По ночам раздавались по всему дому вопли Катлины:

— Огонь, огонь! Пробейте дыру! Душа рвется наружу!

И Клаас шёл к ней, успокаивал её ласковыми словами и возвращался в свой домик.

К вечеру седьмого дня гость ушёл и не хотел взять от Клааса больше двух червонцев на еду и приют в дороге.

LXVIII

Неле и Сооткин возвратились из Брюгге. Как-то утром Клаас, усевшись в кухне на полу, как сидят портные, пришивал пуговицы к старым штанам. Подле него Неле науськивала Титуса на аиста. Титус Бибулус Шнуффиус бешено лаял, прыгал к птице и отскакивал обратно. Аист, стоя на одной ноге, сосредоточенно и важно смотрел на собаку и, изогнув длинную шею, чистил клювом перышки на животе. В ответ на это миролюбие Титус Бибулус лаял ещё бешенее. Но вдруг эта музыка, как видно, надоела птице, и она, точно стрела, впилась клювом в спину собаки, которая обратилась с визгом «спасите!» в бегство.
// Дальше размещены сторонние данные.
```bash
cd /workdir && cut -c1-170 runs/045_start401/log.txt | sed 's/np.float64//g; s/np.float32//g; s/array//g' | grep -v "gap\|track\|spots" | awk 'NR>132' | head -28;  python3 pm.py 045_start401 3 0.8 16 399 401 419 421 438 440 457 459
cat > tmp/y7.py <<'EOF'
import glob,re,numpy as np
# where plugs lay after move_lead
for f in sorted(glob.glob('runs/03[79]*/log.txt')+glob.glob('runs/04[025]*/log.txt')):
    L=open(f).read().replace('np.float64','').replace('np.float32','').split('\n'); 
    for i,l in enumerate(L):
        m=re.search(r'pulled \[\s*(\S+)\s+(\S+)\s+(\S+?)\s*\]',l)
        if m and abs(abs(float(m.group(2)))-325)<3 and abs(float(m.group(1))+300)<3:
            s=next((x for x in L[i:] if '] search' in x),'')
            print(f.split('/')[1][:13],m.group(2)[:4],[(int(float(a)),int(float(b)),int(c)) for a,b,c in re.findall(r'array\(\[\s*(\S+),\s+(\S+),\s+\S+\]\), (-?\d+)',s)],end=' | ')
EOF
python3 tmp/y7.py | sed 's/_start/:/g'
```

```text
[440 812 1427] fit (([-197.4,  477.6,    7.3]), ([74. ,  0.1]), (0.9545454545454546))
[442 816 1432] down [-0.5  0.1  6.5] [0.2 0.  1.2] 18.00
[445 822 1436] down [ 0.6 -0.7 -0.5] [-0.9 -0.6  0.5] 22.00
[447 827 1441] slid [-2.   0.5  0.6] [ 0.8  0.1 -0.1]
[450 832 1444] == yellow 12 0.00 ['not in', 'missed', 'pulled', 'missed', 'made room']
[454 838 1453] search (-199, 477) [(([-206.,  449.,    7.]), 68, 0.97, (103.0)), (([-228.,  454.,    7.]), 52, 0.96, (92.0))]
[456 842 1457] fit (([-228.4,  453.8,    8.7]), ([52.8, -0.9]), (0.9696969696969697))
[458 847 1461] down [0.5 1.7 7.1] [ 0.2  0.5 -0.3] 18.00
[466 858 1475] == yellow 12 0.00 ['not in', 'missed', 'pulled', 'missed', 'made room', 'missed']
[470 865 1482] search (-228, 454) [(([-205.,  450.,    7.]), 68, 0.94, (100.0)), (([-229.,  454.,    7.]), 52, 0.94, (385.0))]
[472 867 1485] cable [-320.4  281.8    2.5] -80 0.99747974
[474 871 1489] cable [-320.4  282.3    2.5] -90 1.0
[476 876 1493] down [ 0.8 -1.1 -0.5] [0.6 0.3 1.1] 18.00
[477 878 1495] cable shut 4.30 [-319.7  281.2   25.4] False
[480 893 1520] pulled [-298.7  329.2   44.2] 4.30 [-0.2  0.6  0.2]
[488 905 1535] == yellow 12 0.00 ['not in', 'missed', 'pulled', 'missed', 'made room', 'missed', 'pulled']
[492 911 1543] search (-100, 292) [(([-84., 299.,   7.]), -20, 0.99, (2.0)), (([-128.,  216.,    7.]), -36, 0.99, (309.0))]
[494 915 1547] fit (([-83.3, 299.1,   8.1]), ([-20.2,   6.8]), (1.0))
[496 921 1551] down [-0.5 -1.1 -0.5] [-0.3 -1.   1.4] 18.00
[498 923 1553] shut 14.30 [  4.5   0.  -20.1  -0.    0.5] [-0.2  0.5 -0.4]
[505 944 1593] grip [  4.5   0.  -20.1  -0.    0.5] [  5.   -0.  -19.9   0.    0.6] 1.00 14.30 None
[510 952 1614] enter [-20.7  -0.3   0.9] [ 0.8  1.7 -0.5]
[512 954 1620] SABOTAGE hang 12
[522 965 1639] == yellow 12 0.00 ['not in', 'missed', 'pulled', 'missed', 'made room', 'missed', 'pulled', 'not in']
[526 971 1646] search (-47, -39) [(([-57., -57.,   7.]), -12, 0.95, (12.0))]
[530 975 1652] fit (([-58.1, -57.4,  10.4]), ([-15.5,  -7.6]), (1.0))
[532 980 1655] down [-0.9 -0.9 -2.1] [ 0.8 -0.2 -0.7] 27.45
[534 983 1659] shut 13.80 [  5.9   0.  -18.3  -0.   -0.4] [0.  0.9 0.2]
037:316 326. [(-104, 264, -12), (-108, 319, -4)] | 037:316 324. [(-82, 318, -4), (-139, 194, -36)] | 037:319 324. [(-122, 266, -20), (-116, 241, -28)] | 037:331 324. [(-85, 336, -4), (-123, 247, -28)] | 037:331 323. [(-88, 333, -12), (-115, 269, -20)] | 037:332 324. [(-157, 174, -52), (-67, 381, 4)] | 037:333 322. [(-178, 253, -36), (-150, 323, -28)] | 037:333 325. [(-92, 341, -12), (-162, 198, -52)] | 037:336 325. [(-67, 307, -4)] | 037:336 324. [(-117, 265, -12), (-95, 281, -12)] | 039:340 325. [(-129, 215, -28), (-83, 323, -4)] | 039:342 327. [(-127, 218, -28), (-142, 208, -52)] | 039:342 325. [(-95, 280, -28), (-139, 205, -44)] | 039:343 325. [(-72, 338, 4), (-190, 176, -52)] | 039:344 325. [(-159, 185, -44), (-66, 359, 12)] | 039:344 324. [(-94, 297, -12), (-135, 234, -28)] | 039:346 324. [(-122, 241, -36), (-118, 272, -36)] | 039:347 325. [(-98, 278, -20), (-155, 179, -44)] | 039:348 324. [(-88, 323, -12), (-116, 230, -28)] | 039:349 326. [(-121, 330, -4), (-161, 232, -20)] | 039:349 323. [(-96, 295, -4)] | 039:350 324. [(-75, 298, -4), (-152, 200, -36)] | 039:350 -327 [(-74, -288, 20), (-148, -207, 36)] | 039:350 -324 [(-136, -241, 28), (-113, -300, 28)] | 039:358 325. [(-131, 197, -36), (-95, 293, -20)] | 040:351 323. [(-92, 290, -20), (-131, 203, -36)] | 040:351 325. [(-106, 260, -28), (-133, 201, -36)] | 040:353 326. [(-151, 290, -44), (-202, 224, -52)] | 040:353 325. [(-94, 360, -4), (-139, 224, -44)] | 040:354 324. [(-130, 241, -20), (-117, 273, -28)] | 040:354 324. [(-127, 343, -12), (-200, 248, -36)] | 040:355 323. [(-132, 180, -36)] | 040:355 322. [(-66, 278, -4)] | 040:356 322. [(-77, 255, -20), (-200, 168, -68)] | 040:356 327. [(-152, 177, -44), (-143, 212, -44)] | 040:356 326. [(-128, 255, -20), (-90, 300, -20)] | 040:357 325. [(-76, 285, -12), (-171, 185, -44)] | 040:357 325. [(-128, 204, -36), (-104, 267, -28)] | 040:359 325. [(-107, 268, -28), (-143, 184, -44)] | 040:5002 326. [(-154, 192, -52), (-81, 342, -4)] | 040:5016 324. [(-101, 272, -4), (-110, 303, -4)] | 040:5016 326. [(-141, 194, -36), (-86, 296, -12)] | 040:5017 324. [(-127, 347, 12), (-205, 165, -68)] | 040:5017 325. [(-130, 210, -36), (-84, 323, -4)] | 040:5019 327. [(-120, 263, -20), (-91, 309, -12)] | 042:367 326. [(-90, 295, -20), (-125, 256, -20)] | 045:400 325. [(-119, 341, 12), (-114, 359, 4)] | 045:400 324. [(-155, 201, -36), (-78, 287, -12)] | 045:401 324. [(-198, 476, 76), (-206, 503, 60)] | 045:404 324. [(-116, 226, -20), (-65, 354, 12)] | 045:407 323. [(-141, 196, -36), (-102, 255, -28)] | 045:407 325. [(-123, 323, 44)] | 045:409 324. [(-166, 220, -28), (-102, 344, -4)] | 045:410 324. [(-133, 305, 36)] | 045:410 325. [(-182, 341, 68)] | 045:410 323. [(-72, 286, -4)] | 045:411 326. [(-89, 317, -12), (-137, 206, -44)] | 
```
Клаас хохотал, Неле за ним, только Сооткин не отрывала глаз от улицы, — не покажется ли где Уленшпигель.

Вдруг она сказала:

— Идёт профос с четырьмя стражниками. Не к нам, конечно... Двое стали у нашего дома.

Клаас поднял голову.

— А двое обходят.

Клаас встал.

— Кого это они могут подстерегать на нашей улице?.. Господи Иисусе! Клаас, они идут к нам!

Клаас выскочил из кухни в сад, Неле за ним. Он успел шепнуть ей:

— Спрячь червонцы, они за печной вьюшкой.

Неле поняла. Но, увидев, как он прыгнул через забор и как стражники схватили его за шиворот, и как он отбивался, она закричала:

— Он невиновен, он невиновен! Не обижайте моего отца, не бейте Клааса. Уленшпигель, где ты? Ты бы убил их!

И она бросилась на одного из стражников и вцепилась ему ногтями в лицо. Затем с криком: «Они убьют его!» — она бросилась на траву и стала кататься по ней, точно безумная.

На шум прибежала Катлина; выпрямившись, точно окаменелая, она смотрела на то, что делалось перед ней, потом затрясла головой, твердя:

— Огонь, огонь! Пробейте дыру! Душа рвется наружу!

Сооткин смотрела в другую сторону и, ничего этого не видя, обратилась к двум другим стражникам, вошедшим в дом:

— Что вы, господа, ищете в нашей бедной избёнке? Моего сына? Он далеко! Не угонитесь, ноги у вас коротки.

И она была довольна, что так отделала их.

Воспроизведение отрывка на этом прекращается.